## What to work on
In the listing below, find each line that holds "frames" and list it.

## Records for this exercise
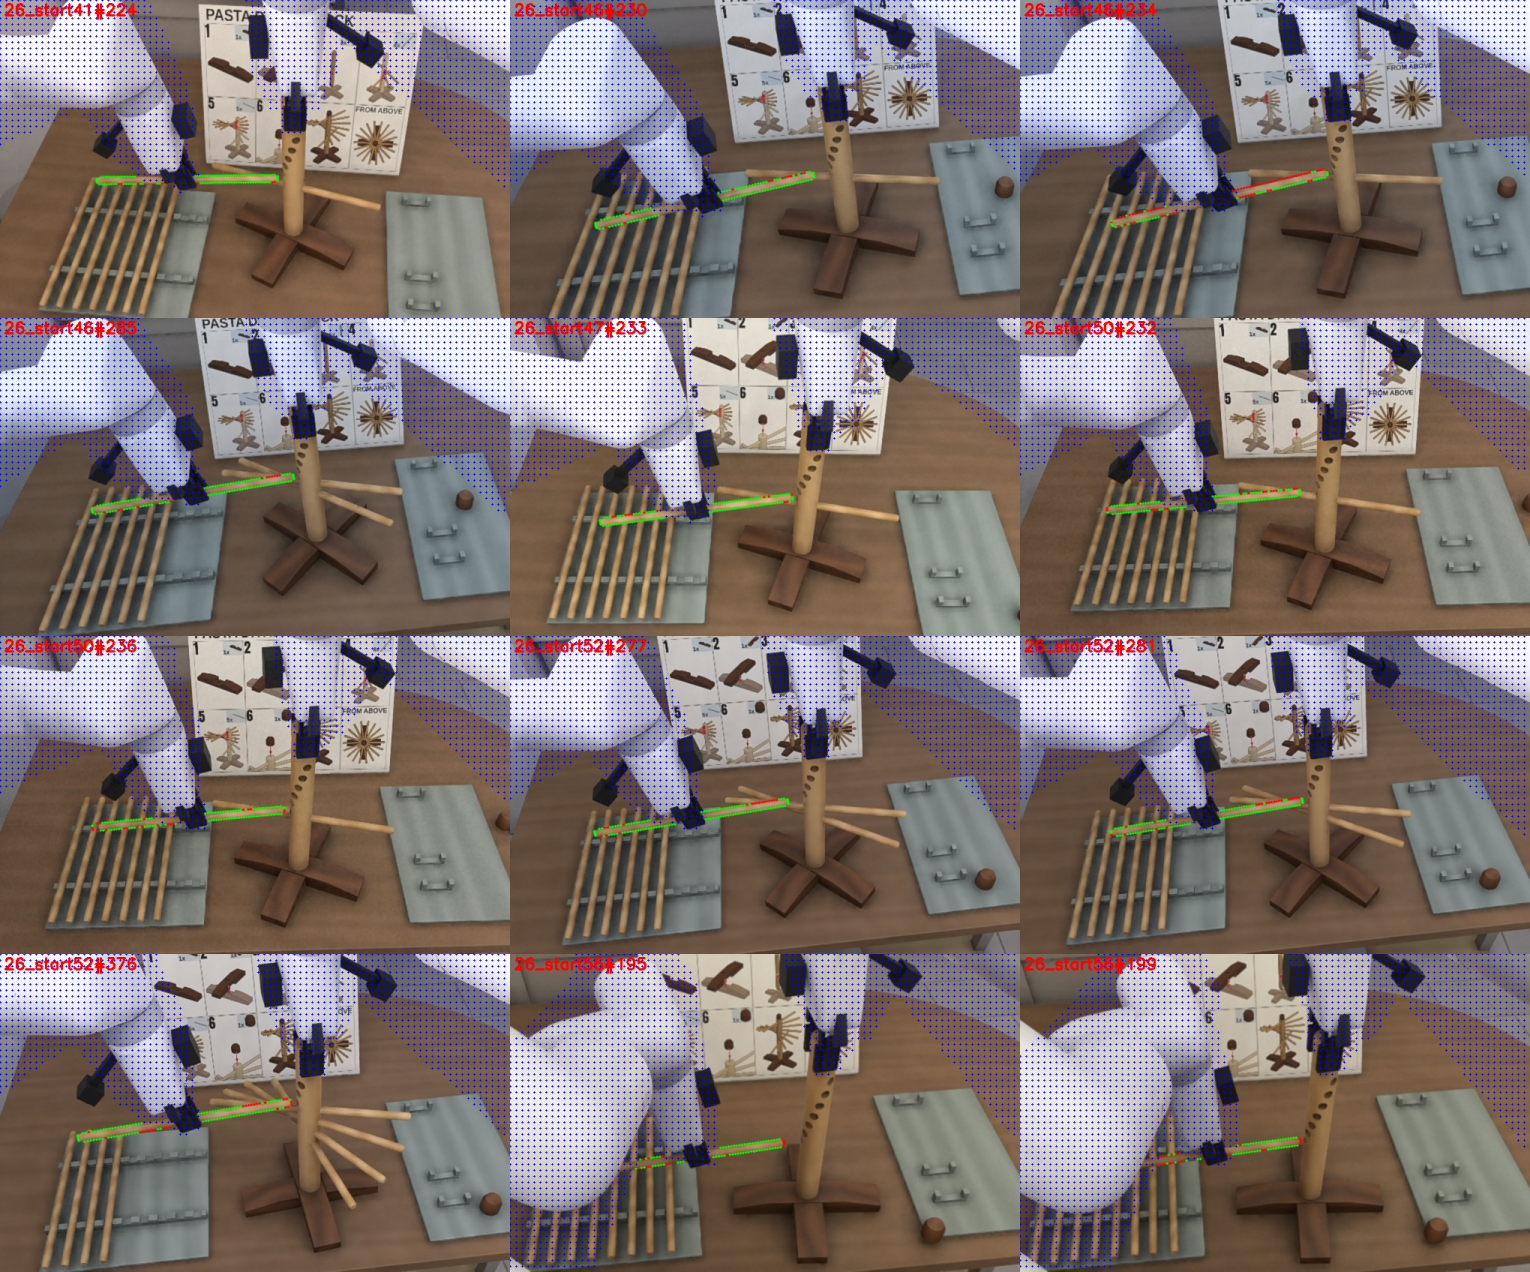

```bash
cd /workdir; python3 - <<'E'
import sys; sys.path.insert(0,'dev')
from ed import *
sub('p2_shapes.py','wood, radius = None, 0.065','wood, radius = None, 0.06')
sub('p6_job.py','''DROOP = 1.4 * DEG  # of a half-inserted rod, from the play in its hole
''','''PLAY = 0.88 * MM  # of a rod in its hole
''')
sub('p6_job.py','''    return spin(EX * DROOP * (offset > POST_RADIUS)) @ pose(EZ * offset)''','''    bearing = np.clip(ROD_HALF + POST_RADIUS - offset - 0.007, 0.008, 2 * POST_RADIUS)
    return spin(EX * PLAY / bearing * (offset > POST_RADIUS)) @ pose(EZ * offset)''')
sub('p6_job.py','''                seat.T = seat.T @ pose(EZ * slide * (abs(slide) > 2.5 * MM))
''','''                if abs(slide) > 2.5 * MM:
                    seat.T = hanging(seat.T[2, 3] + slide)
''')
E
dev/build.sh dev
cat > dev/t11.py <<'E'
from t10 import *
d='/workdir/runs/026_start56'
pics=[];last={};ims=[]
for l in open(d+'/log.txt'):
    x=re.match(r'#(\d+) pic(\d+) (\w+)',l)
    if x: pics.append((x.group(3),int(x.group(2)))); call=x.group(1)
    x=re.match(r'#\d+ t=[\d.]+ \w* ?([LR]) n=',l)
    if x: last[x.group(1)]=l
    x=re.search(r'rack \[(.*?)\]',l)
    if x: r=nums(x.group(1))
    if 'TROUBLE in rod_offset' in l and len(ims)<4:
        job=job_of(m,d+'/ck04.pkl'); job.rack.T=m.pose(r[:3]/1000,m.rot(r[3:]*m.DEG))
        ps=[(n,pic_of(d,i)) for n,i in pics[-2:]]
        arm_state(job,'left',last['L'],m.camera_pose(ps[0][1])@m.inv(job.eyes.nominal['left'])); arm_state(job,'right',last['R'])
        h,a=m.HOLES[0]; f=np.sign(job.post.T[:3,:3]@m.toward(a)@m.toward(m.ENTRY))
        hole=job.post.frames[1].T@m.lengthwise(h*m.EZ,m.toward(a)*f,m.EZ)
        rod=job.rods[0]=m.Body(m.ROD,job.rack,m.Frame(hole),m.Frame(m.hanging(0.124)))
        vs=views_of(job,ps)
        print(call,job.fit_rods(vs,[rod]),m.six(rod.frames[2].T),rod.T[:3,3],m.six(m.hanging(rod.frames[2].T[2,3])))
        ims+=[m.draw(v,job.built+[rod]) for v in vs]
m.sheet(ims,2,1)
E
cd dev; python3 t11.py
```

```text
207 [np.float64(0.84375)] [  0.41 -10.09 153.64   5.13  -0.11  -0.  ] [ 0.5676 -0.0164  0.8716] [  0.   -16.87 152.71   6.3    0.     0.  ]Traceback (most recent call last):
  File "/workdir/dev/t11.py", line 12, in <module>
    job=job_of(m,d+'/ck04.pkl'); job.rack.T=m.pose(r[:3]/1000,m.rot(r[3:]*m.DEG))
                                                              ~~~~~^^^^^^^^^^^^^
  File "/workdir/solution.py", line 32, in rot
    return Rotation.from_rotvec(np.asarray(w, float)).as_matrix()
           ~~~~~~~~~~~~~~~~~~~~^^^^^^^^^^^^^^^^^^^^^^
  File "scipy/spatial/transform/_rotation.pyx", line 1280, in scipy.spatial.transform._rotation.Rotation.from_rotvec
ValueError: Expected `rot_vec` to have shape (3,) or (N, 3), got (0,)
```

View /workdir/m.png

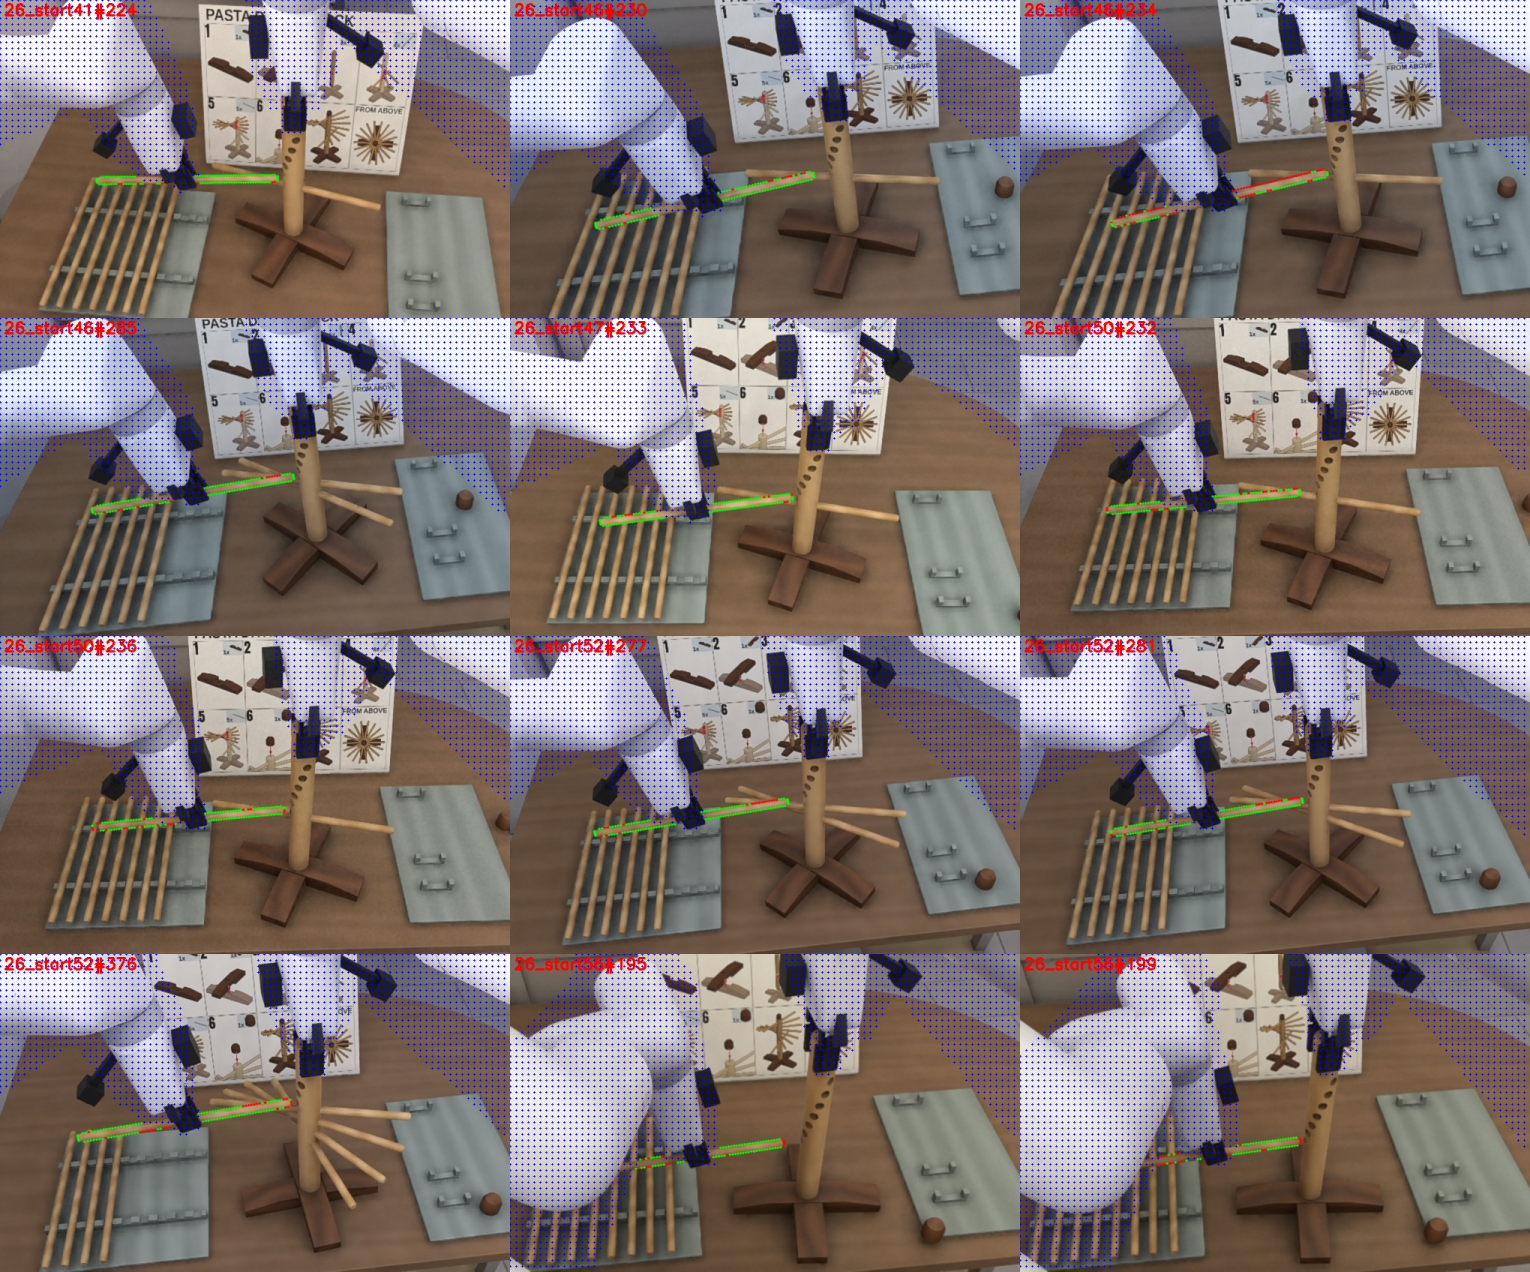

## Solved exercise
        hole=job.post.frames[1].T@m.lengthwise(h*m.EZ,m.toward(a)*f,m.EZ)
        print(call,job.fit_rods(vs,[rod]),m.six(rod.frames[2].T),rod.T[:3,3],m.six(m.hanging(rod.frames[2].T[2,3])))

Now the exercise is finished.